Another 1970s adoptee here, though I was taken into foster care immediately and adopted 8 weeks later.
My parents used ‘you’re special because we chose you’ line and that suited me. It never occurred to me until your post that I was ‘not chosen’ before I was chosen, how interesting! My take on it has always been that my birth mother knew she wouldn’t be able to cope (who knows whether she actually would have coped in the end, but adoption was pretty much the norm as far as I can tell for 18 year old single mums in 1972), and that she was incredibly strong and brave to give me up – I still completely admire her for it.
I have no burning wish to ‘complete myself’ by meeting up with my birth family; I grew up in a fab family and that is what shaped most of who I am today. However, I would really like to know who they are and what became of them – and all the ins and outs of the situation which led to me being adopted. I would find that really really interesting as it’s a piece of my own story I just don’t know. I’d quite like to find all that out without impinging on my birth mother’s life though, just in case me appearing would be the worst thing to happen to her. I’d hate to do that to someone.
I’m on the adoption contact register though, just in case any of my birth family did decide they wanted to get in touch. I wouldn’t go searching, but am happy to be found, if that makes sense.
I quite agree you should have been allowed to be called Steve…thought provoking post. Thank you.
Okay, thanks!
Thanks for commenting. Yes, I also think my birth mother did the right thing and I am grateful to her for making a choice that must have been incredibly hard and difficult. But I guess I’m complete enough as is, so I haven’t registered – although I wonder these days with Facebook whether you could be traced in 10 seconds by anyone with an Internet connection regardless!
Thanks for commenting – and yes, I would have made a *fantastic* Steve.
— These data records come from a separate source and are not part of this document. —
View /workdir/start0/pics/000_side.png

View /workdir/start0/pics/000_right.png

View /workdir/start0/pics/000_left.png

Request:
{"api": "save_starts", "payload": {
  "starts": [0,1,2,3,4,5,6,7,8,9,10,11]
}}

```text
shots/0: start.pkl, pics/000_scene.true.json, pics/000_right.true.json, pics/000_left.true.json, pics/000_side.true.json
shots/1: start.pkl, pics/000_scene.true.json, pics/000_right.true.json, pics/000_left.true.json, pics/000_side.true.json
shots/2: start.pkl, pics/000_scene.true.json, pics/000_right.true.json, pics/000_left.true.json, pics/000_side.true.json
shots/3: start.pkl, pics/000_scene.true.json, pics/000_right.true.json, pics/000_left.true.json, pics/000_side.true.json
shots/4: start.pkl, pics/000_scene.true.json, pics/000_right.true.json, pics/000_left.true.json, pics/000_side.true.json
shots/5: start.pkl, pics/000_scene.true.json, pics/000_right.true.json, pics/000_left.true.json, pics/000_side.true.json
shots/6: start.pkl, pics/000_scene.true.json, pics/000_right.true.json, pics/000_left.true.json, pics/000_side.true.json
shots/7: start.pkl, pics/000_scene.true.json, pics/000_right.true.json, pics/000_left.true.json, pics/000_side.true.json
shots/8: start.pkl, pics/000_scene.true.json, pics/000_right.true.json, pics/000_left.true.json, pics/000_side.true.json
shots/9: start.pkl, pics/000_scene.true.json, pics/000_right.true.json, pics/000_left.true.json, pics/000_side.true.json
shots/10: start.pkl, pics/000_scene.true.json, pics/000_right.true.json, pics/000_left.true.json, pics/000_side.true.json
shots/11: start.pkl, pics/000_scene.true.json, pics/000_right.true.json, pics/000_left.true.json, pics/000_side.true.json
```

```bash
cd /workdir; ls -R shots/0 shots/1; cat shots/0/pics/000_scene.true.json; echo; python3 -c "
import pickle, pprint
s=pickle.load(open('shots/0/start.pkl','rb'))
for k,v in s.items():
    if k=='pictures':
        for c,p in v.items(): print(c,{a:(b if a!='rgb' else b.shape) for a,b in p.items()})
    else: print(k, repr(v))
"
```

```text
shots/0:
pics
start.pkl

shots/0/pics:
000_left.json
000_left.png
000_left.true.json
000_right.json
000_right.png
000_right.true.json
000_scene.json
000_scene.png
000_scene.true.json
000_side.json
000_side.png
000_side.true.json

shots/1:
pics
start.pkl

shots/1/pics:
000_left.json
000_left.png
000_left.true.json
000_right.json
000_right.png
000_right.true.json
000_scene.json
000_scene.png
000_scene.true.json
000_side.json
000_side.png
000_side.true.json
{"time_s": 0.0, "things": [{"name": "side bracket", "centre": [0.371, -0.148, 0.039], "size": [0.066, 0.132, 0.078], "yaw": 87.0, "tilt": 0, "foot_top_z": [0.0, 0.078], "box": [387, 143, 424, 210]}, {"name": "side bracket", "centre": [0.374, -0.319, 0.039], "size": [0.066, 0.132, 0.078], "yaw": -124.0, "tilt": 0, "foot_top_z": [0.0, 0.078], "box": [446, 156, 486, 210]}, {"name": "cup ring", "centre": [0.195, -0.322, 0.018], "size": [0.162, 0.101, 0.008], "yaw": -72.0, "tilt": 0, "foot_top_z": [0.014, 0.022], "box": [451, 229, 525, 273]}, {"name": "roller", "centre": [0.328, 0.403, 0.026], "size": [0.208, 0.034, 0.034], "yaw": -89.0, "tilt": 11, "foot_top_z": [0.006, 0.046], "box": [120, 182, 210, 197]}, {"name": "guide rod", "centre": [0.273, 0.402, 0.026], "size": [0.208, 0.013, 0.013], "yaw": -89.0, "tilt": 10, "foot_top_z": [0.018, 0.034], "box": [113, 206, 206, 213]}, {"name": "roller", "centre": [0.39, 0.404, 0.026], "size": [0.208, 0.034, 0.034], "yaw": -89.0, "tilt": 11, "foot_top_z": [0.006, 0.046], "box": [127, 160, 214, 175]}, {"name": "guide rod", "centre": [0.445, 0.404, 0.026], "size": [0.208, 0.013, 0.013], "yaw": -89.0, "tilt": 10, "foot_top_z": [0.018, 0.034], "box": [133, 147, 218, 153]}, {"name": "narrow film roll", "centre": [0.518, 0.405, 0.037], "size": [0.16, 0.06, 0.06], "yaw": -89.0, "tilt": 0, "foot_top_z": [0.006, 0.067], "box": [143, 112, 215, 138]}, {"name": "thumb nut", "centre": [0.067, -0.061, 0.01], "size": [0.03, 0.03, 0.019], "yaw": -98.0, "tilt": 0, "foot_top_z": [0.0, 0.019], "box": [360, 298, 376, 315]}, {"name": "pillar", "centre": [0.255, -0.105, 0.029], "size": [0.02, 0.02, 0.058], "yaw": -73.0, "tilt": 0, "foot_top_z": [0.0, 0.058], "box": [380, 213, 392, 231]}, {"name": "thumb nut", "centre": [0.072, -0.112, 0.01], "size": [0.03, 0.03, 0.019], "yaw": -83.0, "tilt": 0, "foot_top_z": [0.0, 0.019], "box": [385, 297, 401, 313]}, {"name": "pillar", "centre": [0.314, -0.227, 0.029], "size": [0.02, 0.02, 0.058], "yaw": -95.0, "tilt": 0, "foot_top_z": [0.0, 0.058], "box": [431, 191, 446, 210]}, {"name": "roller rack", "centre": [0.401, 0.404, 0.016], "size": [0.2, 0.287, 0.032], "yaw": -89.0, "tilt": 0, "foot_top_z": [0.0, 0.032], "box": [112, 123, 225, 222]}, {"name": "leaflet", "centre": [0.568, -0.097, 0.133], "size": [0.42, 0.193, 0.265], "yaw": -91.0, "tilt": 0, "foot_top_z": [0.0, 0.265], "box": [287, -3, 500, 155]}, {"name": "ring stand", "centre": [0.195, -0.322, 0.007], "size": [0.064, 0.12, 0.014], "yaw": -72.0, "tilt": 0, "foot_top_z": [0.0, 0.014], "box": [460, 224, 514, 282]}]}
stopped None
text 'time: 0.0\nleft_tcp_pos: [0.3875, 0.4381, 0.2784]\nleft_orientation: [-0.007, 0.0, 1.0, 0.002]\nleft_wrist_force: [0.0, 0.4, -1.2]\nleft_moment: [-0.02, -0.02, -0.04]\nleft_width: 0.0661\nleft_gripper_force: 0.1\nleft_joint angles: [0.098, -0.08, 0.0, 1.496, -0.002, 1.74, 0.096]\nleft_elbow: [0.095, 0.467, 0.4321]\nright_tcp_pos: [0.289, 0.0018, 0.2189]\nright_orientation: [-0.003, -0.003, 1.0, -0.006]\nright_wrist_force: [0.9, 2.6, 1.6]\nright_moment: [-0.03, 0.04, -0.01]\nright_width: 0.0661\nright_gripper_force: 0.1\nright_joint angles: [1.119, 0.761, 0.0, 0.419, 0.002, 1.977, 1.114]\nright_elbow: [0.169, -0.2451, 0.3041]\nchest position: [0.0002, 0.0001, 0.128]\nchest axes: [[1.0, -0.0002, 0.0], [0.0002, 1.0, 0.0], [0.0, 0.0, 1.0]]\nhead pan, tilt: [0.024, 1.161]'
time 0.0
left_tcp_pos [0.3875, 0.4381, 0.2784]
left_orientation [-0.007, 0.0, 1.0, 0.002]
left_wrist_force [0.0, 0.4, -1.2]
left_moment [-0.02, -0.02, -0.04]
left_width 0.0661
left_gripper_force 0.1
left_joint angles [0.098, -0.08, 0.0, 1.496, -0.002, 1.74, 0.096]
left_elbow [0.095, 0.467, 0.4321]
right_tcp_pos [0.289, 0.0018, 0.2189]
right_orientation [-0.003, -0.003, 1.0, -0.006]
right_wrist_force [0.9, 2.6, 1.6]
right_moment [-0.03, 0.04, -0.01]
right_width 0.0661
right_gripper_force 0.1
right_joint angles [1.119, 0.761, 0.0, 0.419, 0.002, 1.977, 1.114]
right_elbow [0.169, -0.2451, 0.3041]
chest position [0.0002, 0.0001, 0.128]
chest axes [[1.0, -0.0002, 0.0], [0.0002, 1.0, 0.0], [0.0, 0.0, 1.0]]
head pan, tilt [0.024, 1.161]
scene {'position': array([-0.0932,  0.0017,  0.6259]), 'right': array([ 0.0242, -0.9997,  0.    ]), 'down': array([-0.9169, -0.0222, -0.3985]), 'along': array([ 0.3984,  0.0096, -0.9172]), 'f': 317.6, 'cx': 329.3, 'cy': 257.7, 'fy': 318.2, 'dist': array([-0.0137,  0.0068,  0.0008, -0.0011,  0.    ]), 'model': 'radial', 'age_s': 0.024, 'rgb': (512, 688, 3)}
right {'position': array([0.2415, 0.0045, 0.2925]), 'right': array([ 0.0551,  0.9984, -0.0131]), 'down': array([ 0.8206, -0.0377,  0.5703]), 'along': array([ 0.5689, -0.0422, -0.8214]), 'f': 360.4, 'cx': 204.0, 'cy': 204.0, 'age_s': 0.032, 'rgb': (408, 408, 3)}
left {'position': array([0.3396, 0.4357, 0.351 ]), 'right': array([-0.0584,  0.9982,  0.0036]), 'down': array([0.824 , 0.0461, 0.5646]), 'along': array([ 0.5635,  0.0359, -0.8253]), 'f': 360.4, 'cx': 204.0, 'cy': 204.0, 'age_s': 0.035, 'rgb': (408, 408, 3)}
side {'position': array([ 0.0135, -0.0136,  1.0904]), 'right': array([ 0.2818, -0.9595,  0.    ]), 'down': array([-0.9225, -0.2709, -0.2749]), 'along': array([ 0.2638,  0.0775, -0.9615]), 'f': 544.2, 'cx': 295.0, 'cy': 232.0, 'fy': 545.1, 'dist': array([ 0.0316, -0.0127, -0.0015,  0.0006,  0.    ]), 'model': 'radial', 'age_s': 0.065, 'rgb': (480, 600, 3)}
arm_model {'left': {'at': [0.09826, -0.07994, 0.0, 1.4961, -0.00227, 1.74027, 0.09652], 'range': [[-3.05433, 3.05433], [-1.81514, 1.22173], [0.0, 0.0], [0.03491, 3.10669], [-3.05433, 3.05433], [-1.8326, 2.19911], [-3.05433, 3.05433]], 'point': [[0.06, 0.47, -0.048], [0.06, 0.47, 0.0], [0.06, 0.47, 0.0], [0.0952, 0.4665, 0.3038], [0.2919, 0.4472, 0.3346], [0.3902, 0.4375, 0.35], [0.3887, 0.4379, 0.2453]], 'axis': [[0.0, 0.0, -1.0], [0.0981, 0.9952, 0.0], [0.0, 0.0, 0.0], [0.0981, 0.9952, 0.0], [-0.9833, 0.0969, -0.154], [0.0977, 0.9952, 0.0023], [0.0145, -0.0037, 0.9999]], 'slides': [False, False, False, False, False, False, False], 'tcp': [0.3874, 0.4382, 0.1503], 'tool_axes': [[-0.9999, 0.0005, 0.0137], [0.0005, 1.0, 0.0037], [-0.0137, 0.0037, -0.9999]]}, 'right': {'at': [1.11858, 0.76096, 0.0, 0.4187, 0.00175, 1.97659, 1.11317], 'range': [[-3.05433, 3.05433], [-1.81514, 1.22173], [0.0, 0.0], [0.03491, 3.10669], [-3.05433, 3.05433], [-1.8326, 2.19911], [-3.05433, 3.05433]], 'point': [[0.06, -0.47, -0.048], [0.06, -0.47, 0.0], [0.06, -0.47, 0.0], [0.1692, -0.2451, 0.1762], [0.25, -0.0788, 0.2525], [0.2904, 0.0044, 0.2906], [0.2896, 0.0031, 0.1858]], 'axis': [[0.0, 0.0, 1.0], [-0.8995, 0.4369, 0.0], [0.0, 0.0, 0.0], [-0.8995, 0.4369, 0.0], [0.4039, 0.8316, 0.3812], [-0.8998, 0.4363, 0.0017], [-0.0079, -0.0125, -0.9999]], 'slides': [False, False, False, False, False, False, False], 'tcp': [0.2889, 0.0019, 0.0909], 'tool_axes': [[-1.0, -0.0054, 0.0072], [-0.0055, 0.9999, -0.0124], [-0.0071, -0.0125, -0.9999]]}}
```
Bravo!!! A bit of honesty about adoption!!! My cousin was adopted and perfect strangers would come up to us at school and say how special she was to “be chosen” and was she looking for her “real mommy” we would all cringe!!! So many of our friends have adopted kids. South Africa is a nation in the middle of an “orphan crisis” and it certainly seams to have lost the gasp and hushed whispers that surrounded adoption when I was at school. Now it is becoming more the norm here to add a kidlet or two to your family, its nice – rainbow families in a rainbow nation.
Not adopted but your post kind of resonated with me anyway.
People say very odd things when they don’t know what to say!
You would have made a great Steve.
I have a cousin who was adopted. Like you he was fostered long-term by my aunt and uncle, and then they adopted him after a few years. For me he is just my cousin – he’s an integral part of the family and being adopted could never change that. However, my mum came out with something outrageous a year or two ago – she referred to him as ‘not really family’. When I questioned her about this, she said ‘Well, he’s not blood, is he? So he’s not family.’ I told her off thoroughly and tried to explain how very wrong she was, reminding her that she has two foster sisters who she treats like and talks of like they are family. All I got out of her was ‘Well, I suppose so,’ but I hope it made her rethink her attitude.
I also have a friend who was adopted and has met her birth mother and gets on quite well with her, but she is absolutely categorically not her mother – her mum is and always will be. I remember a funny thing her mum said – apparently she was at a coffee morning with a bunch of mums and they were all discussing the relative difficulties of their labours and my friends mum said ‘Oh, both mine were an absolute doddle. I just popped in, picked them up and brought them home. Easy. No pain at all.’
I have no experience of being adopted and only recently learned that one of my friends was adopted. She’s just chosen to meet her real father. I can see from what you’ve written that there are lots of things that you shouldn’t say (and I get the point about being ‘not chosen’) but what ^could^ or ^should^ I say to be a supportive friend?
Yes, I used to do a lot of cringing – people would ask me what I called my Mum, or express sympathy if I mentioned that I was adopted, and I think it’s that assumption that you’re not a ‘real’ member of the family that got to me most, as a kid. I can’t speak for my adoptive family, but for me, I never felt any different to my brothers or ‘less’ in any way when I was a child.
Don’t they just!
I think some women genuinely can’t get past adoption. My foster Dad’s Mum was one of them. I remember visiting one Christmas and my brothers got various expensive presents (an electric organ, which in those days was a BIG deal) and I got.. a chocolate orange.
Another year I got a second-hand girls’ world head that was left over from the church jumble sale she organised each year.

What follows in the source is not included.